A Different Olympic Dream

Since the Garibaldi Olympic Development Association (GODA) first dreamed of hosting the Olympics on Whistler Mountain, there have been a lot of plans for developments in the Whistler area, both big and small. Some, such as building lifts or creating the Whistler Village, have been fulfilled, but there are many others that never came to fruition. Most of these, including Norm Patterson’s “Whistler Junction” around Green Lake, GODA’s various early plans for an Olympic village, and Ben Wosk’s proposed $10 million development at the Gondola base, remained concept drawings and scale models. Also on the long list of developments that were never fully developed are the plans the Whistler Mountain Ski Corporation (WMSC) had for Olympic Meadows on Whistler Mountain.

In January 1987, WMSC ran a nation-wide ad campaign courting developers. The ad included drawings of Whistler Mountain’s existing lifts, plans for mountain and real estate development, and an architect’s drawing of a large hotel at the Gondola base. When WMSC unveiled their development plans to the Resort Municipality of Whistler (RMOW) in February, however, their plans centred not on the Gondola base but on Olympic Meadows, an area at the base of the Black Chair (today the top of the Olympic Chair).

The top of the Black Chair and base of Olympic Chair, around the area where Whistler 1000 would have been located. Whistler Mountain Ski Corporation Collection.

Early ideas for Olympic Meadows included moving the office and maintenance facilities up from the Gondola base and building hotel rooms and parking, serviced by a 4.1 km road which could eventually be lined with residential development. There were a few different options for hotel developments on the site, ranging from a 340-room “lodge-style hotel” with 500 day parking stalls to two terraced hotel blocks up to nine stories high with a total of 1,200 rooms.

Over the next months, WMSC’s plans for Olympic Meadows were refined and WMSC president Lorne Borgal brought in landscape architect Eldon Beck (which is why he was in town to talk with Kevin Murphy about Village North).
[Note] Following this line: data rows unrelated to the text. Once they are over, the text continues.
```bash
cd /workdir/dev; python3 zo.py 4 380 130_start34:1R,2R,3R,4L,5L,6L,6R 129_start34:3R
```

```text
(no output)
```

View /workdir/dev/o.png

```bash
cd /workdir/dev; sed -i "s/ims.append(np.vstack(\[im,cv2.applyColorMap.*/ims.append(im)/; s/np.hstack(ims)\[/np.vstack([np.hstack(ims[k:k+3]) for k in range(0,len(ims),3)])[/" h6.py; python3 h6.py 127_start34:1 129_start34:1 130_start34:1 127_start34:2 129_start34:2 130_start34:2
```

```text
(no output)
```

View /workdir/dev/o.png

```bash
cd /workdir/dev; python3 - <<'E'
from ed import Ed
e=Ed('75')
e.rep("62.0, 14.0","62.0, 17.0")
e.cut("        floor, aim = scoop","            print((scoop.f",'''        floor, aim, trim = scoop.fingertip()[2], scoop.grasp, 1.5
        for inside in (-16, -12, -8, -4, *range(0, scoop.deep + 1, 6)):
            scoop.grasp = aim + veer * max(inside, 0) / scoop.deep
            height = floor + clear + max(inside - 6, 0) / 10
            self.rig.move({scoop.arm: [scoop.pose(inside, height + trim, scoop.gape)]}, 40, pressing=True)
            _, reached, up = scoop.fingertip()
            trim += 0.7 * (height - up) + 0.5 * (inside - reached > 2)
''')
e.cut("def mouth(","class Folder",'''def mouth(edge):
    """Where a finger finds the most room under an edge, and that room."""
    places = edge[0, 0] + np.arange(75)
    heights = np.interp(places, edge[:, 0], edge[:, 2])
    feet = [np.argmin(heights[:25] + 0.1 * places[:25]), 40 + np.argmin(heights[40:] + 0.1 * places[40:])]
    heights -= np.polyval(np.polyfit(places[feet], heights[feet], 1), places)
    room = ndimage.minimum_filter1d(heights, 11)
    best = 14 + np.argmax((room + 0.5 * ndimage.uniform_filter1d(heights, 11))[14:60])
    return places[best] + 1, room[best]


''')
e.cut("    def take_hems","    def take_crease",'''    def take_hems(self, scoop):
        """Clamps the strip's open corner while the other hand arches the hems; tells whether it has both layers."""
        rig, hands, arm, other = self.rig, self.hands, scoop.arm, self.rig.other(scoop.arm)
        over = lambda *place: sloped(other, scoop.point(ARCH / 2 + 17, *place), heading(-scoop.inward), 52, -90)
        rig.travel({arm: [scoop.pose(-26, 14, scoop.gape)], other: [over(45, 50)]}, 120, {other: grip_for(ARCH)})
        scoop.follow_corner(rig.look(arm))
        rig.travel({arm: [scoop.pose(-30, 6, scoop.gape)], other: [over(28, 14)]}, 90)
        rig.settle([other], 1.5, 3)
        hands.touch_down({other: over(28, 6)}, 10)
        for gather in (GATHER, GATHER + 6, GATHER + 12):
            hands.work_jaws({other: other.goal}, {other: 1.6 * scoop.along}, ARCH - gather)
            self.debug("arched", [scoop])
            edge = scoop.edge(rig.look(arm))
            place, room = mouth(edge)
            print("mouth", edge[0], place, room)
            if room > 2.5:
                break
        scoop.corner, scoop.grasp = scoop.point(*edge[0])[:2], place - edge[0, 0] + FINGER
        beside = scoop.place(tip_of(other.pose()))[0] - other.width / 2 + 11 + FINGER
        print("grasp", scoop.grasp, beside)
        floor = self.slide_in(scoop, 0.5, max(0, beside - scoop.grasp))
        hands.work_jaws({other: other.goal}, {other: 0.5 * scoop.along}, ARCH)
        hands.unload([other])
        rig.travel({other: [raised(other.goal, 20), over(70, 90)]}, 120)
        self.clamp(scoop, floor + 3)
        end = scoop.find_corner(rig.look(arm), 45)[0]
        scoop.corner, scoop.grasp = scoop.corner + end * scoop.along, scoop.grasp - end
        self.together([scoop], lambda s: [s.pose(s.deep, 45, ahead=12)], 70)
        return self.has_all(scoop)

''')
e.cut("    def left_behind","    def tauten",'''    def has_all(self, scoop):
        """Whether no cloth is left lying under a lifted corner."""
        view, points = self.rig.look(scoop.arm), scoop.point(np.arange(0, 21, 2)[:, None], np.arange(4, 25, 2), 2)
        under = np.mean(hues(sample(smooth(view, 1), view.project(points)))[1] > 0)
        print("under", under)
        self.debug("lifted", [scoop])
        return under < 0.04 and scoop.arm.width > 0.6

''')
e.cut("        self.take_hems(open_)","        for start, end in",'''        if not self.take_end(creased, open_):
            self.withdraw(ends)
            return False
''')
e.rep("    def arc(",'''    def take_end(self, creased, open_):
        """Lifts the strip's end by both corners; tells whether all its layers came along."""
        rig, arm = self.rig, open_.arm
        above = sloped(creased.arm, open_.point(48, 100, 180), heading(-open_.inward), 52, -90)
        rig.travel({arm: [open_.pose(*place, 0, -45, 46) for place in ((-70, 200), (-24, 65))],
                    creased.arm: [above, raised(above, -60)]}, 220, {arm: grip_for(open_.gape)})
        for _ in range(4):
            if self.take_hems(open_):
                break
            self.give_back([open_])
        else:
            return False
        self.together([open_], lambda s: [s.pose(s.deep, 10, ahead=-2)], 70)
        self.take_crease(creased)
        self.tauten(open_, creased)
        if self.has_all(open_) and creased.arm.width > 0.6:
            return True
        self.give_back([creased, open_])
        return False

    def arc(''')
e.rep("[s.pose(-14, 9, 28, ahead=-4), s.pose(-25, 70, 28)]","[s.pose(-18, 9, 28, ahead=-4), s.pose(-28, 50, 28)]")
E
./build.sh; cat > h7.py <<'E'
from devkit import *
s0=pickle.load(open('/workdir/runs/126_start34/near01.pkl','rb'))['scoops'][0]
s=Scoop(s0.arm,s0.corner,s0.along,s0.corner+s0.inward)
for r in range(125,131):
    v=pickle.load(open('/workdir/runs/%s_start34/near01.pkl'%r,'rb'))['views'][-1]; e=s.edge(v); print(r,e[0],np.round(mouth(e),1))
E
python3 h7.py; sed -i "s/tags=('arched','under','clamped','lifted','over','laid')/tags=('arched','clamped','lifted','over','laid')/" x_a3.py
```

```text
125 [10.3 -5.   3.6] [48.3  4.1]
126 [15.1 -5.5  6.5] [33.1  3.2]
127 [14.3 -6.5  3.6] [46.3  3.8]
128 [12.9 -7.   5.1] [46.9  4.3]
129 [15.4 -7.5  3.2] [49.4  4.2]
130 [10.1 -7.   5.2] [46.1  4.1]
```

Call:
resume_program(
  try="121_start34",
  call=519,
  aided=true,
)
By the fall, development plans were referred to as “Whistler 1000” and “Whistler 900.” Whistler 1000 featured lodges, townhouses, some commercial services, tennis courts, and 1,000 stalls of day skier parking at the top of the Village Chair (today’s Olympic Station), which was set to be replaced by a high-speed gondola in the next couple of years. Whistler 900 would be located nearby above Brio with future plans for a chairlift from Whistler 900 to the base of the Orange Chair. Both Whistler 1000 and 900 would be accessed by a winding road off of Panorama Ridge.

The view to the valley that the hotels of Whistler 1000 would have featured. Whistler Mountain Ski Corporation Collection.

WMSC’s plans depended on development rights recognized by the ski area agreement with the province but not included in the RMOW’s official community plan (OCP). The RMOW was in the process of reviewing the OCP but timing was tight. WMSC needed the development rights in place before placing their order for new lifts and ski-related development, which needed to go in by February 1988. The earliest date for possible amendments to the OCP was that January. At one time, there was even talk of Whistler Mountain trying to legally separate from the RMOW, though it was not thought likely.

While WMSC was developing its plans for Olympic Meadows and waiting to hear about amendments to the OCP, their competition Intrawest was presenting big plans for the Benchlands and Blackcomb Mountain.

WMSC came close to getting the amendments they needed in January 1988, when Council began drafting bylaws to amend the OCP, but community concerns about the scale and elevation of the proposed development, as well as the pace of development in Whistler more broadly, meant these amendments were not ultimately approved and the WMSC plans were stalled.

Blackcomb Mountain and the Benchlands experienced massive development that year, but Whistler 1000 and Whistler 900 never did break ground. However, at least one of the WMSC’s plans did materialize: the Village Chair was replaced in 1988 by the Village Express gondola.

Selling Ideas of the Village

The Whistler Village is often thought of as a single entity, stretching from the gondolas at the base of Whistler Mountain to Marketplace on Lorimer Road, and for some including the Upper Village at the base of Blackcomb Mountain. For those who visit Whistler for the first time, Village North is just as much a part of the Village as Village Square or Skiers Plaza. Village North, however, was built a whole decade after the development of the “original” Village had begun and, according to some stories from the late 1980s, the Village North of today was almost not built at all.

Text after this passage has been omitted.